One can almost imagine the Berlin Philharmonic publicity department’s exasperation when the programme for this concert was put forward. The number of concerts given by the orchestra with their publicity-shy chief conductor designate is still small. They might have been hoping that for one of the few remaining dates before he takes up his position that he might have showcased some bigger names than Paul Dukas and Franz Schmidt.
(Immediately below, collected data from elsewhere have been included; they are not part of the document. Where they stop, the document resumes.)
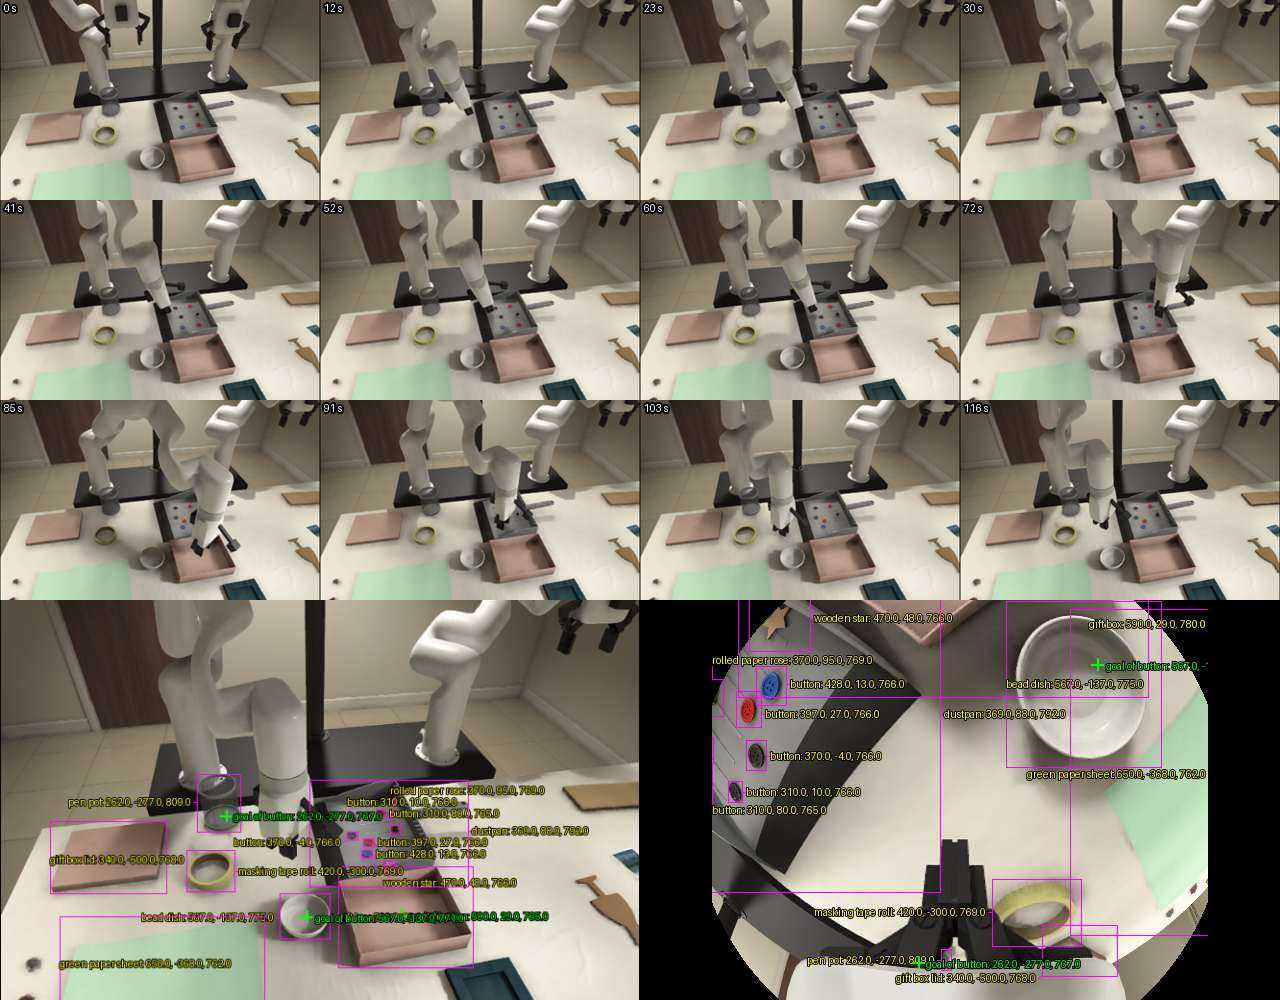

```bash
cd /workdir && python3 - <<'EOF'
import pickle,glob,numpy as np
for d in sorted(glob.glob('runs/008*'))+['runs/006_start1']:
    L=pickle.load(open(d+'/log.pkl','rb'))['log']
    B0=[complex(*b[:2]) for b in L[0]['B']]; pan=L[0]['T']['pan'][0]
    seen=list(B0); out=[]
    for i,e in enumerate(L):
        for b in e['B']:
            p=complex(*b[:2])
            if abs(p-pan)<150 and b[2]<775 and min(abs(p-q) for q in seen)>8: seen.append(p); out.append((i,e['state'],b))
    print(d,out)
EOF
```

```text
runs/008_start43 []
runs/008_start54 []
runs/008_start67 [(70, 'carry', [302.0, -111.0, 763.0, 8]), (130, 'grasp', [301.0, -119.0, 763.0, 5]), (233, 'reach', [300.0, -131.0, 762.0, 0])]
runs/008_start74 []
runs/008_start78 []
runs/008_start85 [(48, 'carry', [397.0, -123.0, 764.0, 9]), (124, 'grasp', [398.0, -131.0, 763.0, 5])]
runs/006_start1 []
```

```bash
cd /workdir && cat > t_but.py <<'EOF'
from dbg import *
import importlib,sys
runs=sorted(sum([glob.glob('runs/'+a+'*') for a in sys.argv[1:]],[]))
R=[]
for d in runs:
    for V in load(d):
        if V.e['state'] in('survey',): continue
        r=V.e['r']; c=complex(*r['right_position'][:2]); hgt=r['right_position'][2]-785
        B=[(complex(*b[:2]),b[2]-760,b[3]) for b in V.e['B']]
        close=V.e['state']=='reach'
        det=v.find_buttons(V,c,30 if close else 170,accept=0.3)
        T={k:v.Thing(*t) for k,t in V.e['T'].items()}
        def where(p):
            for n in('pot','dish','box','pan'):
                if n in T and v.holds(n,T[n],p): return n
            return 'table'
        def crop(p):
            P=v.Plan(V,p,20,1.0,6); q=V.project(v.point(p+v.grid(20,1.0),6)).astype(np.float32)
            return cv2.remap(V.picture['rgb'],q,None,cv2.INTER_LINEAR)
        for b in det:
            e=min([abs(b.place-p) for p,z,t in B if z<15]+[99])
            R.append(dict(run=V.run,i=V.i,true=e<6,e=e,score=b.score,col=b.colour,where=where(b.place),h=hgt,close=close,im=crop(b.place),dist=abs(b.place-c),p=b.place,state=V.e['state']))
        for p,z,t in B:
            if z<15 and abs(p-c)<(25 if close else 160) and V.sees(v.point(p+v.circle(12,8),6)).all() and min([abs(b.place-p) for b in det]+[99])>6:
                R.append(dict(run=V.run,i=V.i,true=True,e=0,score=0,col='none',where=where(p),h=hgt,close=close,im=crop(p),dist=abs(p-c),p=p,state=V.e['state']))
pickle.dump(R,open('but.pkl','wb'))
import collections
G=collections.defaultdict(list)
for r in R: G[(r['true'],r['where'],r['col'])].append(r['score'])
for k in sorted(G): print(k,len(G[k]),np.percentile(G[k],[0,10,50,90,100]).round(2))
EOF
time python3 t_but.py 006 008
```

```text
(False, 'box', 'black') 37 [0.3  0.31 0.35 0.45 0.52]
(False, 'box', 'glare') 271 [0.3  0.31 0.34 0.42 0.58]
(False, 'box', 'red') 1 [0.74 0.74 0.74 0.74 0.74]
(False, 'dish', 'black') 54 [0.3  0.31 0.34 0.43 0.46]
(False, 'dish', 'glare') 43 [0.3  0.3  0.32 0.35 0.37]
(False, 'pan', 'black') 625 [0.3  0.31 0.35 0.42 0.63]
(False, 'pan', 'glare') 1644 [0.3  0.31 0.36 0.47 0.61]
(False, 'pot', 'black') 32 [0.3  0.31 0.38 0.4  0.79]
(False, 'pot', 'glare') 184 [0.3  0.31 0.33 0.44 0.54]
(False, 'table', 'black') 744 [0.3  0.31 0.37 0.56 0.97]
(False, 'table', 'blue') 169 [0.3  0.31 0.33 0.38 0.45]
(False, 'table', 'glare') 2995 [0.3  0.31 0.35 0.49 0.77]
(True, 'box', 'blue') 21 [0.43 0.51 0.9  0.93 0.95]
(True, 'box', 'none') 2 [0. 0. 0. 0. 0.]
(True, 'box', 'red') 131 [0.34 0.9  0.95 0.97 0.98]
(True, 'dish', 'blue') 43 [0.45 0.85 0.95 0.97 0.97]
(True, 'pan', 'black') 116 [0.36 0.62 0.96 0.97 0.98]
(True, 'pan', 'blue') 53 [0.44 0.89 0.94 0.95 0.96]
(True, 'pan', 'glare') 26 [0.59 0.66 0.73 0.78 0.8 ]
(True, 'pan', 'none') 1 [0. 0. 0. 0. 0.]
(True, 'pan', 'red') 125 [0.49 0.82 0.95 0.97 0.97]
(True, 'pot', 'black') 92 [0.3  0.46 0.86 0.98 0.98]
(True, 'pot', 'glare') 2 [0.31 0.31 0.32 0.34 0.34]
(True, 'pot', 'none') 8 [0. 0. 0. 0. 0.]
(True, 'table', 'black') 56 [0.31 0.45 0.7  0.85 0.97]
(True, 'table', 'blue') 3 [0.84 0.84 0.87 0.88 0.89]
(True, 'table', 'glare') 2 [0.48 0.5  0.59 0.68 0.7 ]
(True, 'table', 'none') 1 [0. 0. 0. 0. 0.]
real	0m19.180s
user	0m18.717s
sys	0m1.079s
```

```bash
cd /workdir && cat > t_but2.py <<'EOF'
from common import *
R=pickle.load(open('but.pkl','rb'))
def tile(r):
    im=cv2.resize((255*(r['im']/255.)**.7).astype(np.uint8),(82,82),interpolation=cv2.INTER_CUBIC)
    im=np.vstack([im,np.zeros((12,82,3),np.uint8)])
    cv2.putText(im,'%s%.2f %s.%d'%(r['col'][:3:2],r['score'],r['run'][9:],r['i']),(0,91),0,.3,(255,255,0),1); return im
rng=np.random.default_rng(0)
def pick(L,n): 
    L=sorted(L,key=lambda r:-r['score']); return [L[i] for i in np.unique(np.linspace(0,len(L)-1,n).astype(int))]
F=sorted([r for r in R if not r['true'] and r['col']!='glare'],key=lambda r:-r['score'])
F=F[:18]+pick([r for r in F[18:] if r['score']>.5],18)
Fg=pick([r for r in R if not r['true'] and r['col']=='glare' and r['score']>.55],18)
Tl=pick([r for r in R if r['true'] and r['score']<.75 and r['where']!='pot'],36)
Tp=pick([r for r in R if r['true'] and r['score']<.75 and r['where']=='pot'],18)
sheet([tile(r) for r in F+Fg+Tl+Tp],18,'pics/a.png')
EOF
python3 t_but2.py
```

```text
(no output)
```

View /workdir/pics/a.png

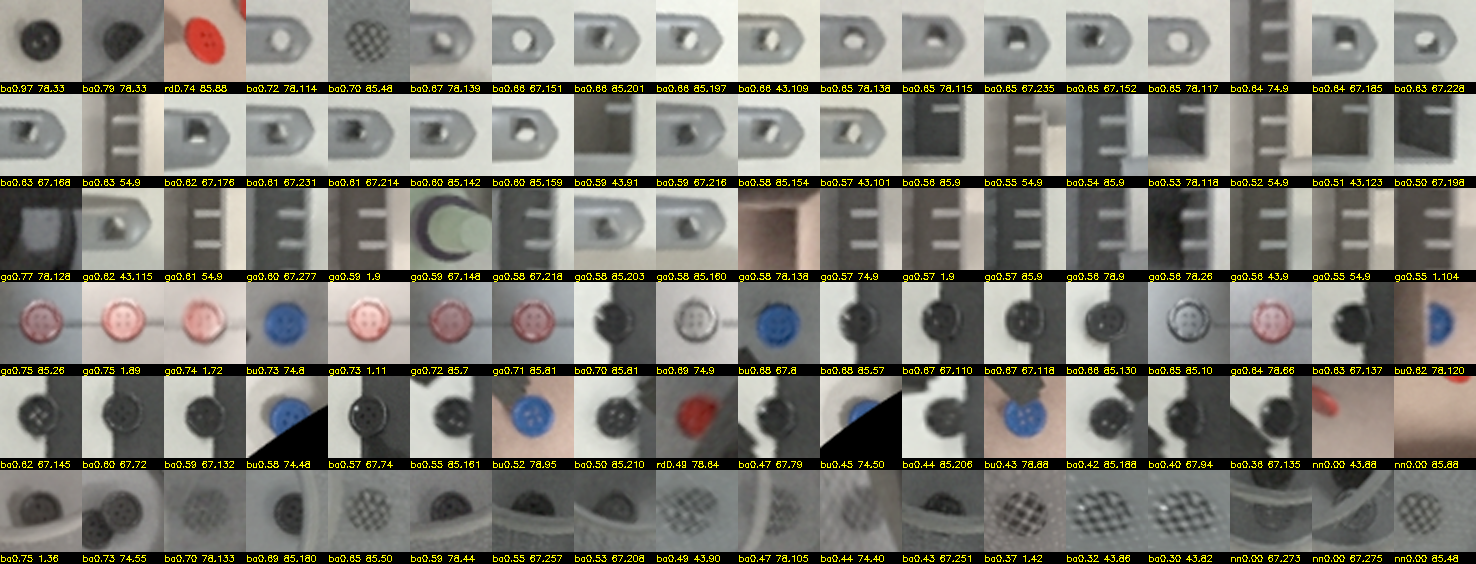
Such is the anticipation about Kirill Petrenko’s arrival, though, that he probably could have programmed anything and achieved a sell-out. And, in the event, there was the additional star attraction of Prokofiev’s Third Piano Concerto – a work from the 1920s sandwiched between music from the previous and subsequent decades – which offered a showcase for the fearsome virtuosity of Chinese pianist Yuja Wang.

Before that, Petrenko dusted off Dukas’s La Péri, a 1912 poème dansé of highly charged eroticism, exoticism, dewy delicacy and meandering melisma. Imagine one of Wagner’s Flower Maidens dancing off into a sun-dappled woodland glade with Ravel’s Daphnis and Chloé and you get the idea. The hazy opening inevitably brings to mind Dukas’s far more famous L’Apprenti sorcier from 15 years earlier, and I can only assume the echoes from Rimsky-Korsakov’s Scheherazade are deliberate (the programme note didn't tell us either way).  

It’s a brilliantly composed score, though, and Petrenko brought out playing from the orchestra, performing the work for the first time in nearly six decades, that twinkled, quivered and pulsated, with climaxes achieving a glistening grandeur that bordered on the indecent.

When Wang took to the stage it was in a trademark frock that seemed to have been woven from much the same stuff as Dukas’ score. But she launched into the the Prokofiev’s first movement with steely ferocity: the Allegro was fast, explosive, exciting and with her left hand sternly riveting rhythm and harmony into the texture. With Petrenko and the orchestra matching her, this was a performance of diamantine brilliance and precision, the first movement’s dash to the finish eliciting immediate applause from the audience. The finale was another rollercoaster ride, and the theme-and-variation second movement allowed Wang to showcase playing of remarkable beauty, patience and hush.

The grandest statement of Petrenko’s programme came after the interval, as he added himself to the select list of maestros who promote Schmidt’s symphonic output. In this case it was the Fourth Symphony, composed in the early 1930s as a memorial to his daughter – ‘Kindertotenlied’ was the programme's description of it here – and first performed by this orchestra in 1943.

Beginning and ending with a desolate trumpet cantilena (impeccably performed by Gabor Tarkövi), it charts a 45-minute course through what one feels are the most personal thoughts of a composer not always prone to give much away behind the lavish, richly embroidered surface of his works. Petrenko proved an impassioned and persuasive guide, keeping a firm control over the work’s structure, its four movements flow without gaps. The orchestral sound was thrillingly lucid, and Petrenko kept the melodic flow steady even through the most calorific climaxes.

The first movement was gradually allowed to reveal its warmth through melodies that simmer gently rather than displaying the full flame of inspiration, while the Adagio was by turns tender (in Ludwig Quandt’s soulful cello solos especially) and shattering at its grand climax – a cataclysm followed by slow, dull, funereal drum beats. Only in the fugal writing of the Molto vivace third movement does Schmidt’s somewhat professorial manner seem to get the better of him. But there was no faulting the filigree playing of the Berlin Phil’s strings there, and the final return of the mood of the first movement was movingly managed by Petrenko. A richly rewarding performance.